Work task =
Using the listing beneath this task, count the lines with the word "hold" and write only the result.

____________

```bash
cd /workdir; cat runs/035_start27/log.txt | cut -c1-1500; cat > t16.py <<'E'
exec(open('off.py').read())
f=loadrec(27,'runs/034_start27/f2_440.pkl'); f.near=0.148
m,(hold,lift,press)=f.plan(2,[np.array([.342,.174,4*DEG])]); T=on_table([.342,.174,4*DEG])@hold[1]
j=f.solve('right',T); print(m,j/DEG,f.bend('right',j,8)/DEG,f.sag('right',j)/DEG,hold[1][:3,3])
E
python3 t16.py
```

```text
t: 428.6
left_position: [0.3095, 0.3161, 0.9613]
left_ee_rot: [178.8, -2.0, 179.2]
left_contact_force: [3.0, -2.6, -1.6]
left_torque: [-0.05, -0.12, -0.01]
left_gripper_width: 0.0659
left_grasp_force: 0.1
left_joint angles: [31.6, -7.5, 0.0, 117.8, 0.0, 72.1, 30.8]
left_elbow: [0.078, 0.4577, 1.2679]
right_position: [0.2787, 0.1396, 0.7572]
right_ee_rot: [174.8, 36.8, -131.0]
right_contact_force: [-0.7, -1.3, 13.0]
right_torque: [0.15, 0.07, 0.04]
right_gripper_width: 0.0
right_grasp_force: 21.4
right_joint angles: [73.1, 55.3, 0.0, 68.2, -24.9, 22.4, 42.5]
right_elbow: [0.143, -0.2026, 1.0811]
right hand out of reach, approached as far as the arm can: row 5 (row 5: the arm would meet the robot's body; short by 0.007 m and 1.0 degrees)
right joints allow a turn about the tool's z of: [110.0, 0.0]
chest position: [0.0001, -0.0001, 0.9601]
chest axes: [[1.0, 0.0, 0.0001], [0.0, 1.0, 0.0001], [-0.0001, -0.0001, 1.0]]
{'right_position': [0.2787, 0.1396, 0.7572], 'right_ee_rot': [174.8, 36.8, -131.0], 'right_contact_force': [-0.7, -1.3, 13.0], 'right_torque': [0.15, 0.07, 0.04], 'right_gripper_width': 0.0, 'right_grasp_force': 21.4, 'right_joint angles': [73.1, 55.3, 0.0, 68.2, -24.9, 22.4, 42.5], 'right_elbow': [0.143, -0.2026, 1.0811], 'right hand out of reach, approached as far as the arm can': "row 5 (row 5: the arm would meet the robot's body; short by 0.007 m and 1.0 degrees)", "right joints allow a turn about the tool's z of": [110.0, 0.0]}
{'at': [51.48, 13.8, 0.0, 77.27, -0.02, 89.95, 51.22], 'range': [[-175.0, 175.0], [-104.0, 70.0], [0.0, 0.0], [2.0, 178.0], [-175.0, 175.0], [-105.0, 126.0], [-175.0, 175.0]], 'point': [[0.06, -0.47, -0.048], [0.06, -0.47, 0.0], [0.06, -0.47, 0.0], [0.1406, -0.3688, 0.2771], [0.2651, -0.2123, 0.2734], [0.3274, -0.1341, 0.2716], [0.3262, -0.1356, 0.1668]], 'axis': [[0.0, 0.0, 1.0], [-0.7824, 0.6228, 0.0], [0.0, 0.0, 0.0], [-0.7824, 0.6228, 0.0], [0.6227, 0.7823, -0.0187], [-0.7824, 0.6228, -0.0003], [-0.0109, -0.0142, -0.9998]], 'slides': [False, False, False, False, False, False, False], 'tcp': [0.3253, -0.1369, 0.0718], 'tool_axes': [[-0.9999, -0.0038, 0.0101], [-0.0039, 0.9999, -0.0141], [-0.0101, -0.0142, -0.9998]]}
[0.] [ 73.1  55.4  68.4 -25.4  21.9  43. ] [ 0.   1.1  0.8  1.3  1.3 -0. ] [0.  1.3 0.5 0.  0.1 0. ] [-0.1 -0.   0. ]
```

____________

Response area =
2